Jon Gosselin? He's Just MisunderstoodSassy Smith
Jon Gosselin speaking out was supposed to repair his public image, however, it’s only made it worse. Probably with all the trash-talking he did about his soon-to-be ex-wife Kate, but honestly, he’s not a bad guy. He’s just misunderstood. Of course.
Jon’s just a regular dude, trying to get through this difficult time in his life. Of course.
Akilah Kamaria understands. She’s the founder of Hemancipation, a concierge service that caters to men in transition due to relocation, job status or divorce. And she’s seen lots of guys like Gosselin.
Because they’re the rule, and not the E.T.-probed exception.
“Men respond to divorce in a certain way,” Kamaria tells us. “And his response is fairly typical: ‘I’m free. I can do whatever it is I couldn’t previously do.’ “
To one guy, that can mean eating pudding in the living room—true story, Kamaria assures us. To another guy, that can mean riding bikes, partying from St. Tropez to Sin City, and enjoying the company of young lady friends, very plural.
“It is a mad dash into a future that is very temporary,” Kamaria says—and we think: Is that not the world’s most poetic way to describe Gosselin’s last few trainwreck months?
When framed as an act of temporary inanity, Gosselin’s behavior not only demands that we cut him slack, it demands that we treasure our moments with him.
One of these days, he won’t be dishing about how he “despise[s]” his estranged reality show costar. One of these days, he won’t be making clumsy forays into fashion design. One of these days, he simply won’t be providing countless hours of tabloid entertainment.

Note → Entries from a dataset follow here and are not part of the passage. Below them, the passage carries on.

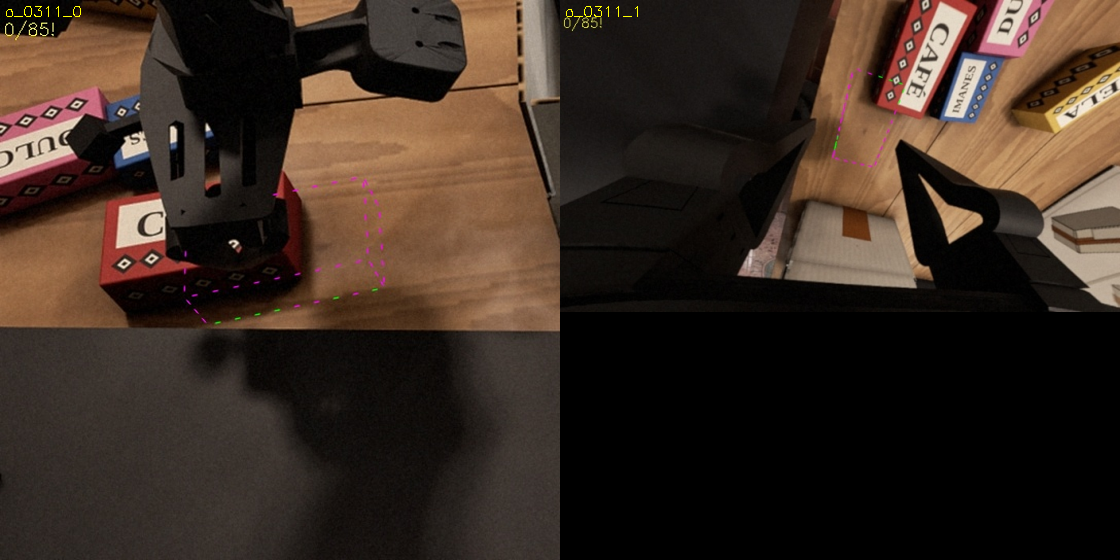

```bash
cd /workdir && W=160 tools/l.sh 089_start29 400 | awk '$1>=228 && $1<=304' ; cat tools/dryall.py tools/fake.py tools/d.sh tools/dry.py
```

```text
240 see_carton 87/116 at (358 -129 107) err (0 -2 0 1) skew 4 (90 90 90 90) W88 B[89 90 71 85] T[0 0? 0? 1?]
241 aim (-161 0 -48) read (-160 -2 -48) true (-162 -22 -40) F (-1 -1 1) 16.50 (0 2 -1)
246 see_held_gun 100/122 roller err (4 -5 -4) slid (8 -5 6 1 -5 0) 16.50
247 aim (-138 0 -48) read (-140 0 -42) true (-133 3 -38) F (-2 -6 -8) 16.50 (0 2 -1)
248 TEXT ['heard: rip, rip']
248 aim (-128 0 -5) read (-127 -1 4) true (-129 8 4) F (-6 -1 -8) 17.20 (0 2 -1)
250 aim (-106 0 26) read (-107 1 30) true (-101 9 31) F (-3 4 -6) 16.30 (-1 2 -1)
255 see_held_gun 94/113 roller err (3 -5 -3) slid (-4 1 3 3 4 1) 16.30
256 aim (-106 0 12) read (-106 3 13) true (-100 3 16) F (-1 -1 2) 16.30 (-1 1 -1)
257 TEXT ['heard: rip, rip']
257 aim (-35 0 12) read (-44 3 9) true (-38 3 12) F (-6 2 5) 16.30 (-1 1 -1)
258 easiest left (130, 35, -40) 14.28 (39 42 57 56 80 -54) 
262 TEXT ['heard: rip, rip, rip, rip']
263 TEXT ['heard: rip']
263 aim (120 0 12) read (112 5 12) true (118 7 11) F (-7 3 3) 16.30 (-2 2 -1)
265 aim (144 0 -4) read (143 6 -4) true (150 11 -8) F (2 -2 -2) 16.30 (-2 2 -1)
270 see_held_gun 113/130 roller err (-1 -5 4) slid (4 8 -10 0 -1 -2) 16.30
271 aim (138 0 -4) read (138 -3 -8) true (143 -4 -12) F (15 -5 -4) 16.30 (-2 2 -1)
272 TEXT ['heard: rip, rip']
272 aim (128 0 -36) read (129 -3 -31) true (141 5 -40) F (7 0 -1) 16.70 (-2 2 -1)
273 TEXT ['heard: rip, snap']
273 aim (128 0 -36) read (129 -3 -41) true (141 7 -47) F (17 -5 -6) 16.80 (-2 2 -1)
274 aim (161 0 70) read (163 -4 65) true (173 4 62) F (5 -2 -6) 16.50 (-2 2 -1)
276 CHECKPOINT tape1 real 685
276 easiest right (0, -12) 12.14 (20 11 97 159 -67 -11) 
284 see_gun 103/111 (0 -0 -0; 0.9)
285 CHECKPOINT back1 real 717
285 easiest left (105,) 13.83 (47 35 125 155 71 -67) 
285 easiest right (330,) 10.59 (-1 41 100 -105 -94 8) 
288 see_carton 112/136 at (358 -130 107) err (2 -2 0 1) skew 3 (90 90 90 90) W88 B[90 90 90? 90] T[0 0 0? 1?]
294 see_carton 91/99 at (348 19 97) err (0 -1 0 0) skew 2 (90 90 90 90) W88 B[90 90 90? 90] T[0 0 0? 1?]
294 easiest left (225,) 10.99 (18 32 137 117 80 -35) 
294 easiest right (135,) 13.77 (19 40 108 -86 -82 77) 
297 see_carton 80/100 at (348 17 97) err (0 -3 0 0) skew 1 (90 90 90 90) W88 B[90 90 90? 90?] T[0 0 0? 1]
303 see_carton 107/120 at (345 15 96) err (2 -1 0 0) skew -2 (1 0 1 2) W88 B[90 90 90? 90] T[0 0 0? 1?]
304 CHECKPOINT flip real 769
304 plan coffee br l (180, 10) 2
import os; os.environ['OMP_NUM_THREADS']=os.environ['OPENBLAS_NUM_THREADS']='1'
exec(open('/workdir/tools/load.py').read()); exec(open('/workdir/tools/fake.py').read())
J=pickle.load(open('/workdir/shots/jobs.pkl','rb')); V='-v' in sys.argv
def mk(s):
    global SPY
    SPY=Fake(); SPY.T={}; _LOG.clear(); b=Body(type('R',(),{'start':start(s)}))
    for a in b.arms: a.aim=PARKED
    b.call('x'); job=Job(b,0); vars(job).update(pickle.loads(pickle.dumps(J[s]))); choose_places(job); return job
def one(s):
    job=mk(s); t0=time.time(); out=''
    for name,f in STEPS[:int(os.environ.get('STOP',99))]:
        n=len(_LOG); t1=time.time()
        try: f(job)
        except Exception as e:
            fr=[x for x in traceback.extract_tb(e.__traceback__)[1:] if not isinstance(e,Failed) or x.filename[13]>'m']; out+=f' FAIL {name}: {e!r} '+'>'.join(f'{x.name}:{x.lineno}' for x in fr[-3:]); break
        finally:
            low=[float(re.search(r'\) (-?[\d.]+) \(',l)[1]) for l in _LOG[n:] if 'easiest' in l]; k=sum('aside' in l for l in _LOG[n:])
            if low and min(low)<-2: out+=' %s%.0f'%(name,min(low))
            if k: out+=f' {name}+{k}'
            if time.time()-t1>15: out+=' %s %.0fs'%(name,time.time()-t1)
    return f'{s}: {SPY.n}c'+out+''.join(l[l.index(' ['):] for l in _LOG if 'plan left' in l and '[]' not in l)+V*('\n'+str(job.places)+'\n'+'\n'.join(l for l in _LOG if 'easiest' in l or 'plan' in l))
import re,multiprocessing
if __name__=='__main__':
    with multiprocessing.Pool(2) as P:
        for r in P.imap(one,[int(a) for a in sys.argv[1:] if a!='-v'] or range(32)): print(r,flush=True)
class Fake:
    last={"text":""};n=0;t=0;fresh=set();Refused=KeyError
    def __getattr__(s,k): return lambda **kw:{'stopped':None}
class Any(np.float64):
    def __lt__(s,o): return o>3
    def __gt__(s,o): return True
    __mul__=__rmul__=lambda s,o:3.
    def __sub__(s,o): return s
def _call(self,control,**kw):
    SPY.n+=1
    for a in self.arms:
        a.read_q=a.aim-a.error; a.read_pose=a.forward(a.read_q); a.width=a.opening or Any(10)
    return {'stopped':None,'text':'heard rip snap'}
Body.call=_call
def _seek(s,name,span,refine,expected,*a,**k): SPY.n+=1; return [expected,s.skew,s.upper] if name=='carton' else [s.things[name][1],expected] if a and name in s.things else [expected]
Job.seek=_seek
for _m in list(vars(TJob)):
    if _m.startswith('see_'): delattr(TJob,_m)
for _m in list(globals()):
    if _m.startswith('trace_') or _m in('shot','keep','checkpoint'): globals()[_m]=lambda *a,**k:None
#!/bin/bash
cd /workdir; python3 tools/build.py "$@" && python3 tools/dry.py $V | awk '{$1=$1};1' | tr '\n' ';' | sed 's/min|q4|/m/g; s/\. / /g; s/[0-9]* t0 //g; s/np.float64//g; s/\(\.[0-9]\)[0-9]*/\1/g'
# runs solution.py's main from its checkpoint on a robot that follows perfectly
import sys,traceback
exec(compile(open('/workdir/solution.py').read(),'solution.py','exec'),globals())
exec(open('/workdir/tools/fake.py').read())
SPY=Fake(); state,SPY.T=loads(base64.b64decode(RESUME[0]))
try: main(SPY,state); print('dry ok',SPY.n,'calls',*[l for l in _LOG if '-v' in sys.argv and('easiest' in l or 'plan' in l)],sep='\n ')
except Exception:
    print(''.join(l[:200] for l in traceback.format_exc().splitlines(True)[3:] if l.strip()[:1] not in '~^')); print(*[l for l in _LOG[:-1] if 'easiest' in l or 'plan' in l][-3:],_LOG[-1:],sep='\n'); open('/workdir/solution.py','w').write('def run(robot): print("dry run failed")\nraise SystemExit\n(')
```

Chances are he’ll grow out of it. The TV ratings suggest we just about have.
“Five to 10 years from now,” Kamaria says, “the only people who will have any memory of this will be their children.”
“If he were my client, I’d tell him, ‘No, no,” says Kamaria. “Don’t do the photo-ops…You don’t fix any of this by going on Good Morning America. Go low-profile. Stay out of Vegas. Stay out of the party rooms.
So, I guess we should cut Jon some slack. And by slack, I mean punch him in the neck so he’ll perhaps get a clue that he has CHILDREN to think of.